Materials and Methods

Patients

Iraqi women age 50 – 78 years old with breast cancer were diagnosed according to the National Comprehensive Cancer Network (NCCN) clinical practice guideline [1]. These women were inpatients randomly recruited from the oncology department of Imam Al-Hussein Medical City after obtaining consent. Women were considered for inclusion in this study if they received paclitaxel as monotherapy at 80 mg/m², administered as a 1-hour intravenous infusion every week for at least two cycles, with no other concurrent diseases. Women with cardiovascular diseases, diabetes mellitus, hepatic dysfunction, hyperthyroidism, taking drugs that affect paclitaxel’s pharmacokinetic and pharmacodynamic properties, such as ketoconazole, erythromycin, rifampin, phenytoin, abaloparatide, abametapir, abatacept, and abciximab were excluded.

Determination of sample’s size

The number of women involved in this study was calculated using Fisher’s formula. The population size of the target category was knowing from the oncology department of Imam Al-Hussein Medical City which is about 242 women with breast cancer and received paclitaxel [18]..

N = (Z2PQ)/d2------------------------------------- [19]

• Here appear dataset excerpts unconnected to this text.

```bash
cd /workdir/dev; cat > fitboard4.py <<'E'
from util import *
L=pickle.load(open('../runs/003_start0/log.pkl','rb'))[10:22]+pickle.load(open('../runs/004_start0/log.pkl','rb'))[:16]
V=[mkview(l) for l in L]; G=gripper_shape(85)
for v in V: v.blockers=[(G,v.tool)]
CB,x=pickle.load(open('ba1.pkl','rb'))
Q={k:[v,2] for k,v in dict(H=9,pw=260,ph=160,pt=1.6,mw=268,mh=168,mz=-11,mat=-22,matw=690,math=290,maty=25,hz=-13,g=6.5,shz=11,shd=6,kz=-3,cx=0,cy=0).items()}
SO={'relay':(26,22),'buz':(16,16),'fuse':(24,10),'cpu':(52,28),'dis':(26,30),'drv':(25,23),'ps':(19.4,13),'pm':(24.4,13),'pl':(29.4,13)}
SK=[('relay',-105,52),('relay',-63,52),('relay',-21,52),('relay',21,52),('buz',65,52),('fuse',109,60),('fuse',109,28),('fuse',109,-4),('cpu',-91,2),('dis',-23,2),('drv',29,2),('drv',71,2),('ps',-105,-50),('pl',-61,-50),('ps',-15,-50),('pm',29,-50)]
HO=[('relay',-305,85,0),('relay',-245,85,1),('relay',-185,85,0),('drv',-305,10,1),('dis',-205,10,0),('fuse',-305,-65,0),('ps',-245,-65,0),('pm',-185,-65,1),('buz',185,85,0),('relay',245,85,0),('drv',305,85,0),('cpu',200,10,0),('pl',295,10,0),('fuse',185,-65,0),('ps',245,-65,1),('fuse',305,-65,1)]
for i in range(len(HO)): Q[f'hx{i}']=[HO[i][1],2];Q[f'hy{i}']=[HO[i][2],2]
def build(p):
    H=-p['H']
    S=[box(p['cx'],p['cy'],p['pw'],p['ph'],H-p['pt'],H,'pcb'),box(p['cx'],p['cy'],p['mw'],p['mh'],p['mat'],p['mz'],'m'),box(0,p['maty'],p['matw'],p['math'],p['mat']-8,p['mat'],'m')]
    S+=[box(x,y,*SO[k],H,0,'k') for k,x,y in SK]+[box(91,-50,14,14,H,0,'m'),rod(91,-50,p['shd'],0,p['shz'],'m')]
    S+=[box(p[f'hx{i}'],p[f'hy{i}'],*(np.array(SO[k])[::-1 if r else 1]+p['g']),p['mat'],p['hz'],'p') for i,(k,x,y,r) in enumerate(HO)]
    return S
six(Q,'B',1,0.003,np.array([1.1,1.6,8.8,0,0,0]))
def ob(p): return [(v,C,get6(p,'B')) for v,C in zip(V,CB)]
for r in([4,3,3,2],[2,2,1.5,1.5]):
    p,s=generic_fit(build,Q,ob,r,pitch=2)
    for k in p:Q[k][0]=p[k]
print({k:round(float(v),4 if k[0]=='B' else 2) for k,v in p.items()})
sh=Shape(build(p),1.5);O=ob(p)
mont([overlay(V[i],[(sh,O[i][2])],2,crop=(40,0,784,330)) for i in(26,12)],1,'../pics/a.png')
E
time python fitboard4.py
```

Where N is the desired sample size and p is the prevalence and could consider p=50%=0.5 due to the expect proportion was obscured., whereas Q=1-p = 0.5, Z is the standard normal deviation of 1.96 at 95% CI, and D is an error agreeable limit of 0.05 at 95% CI. Thus,

N = ((1.96)2 X 0.5 X 0.5)/(0.05)2 = 384

The desired size could diminish using the reduction formula because the population size is < 10,000:

R = N/(1+ N⁄n)------------------- [18]

Where n is the population size of women involved in the study.

Then,

R = 384/(1+ 242) = 149.6

These 150 women were randomly selected.

Study design

The cross-sectional observational study was conducted from December 2024 to March 2025, which involved 150 women with breast cancer who received paclitaxel. These women were assessed individually in the 2nd week of paclitaxel therapy using a questionnaire to obtain demographic data, including age and body mass index (BMI), and the probability and severity of paclitaxel’s side effects. At the same time, neutrophilia count and breast cancer markers were assessed.

Blood collection

From each woman, approximately 6 mL of blood was withdrawn and divided into two parts: 2 mL was placed in an EDTA tube for the absolute neutrophil count (ANC) and genetic analysis, and 4 mL was placed in a gel tube to obtain serum for assessment of breast cancer markers.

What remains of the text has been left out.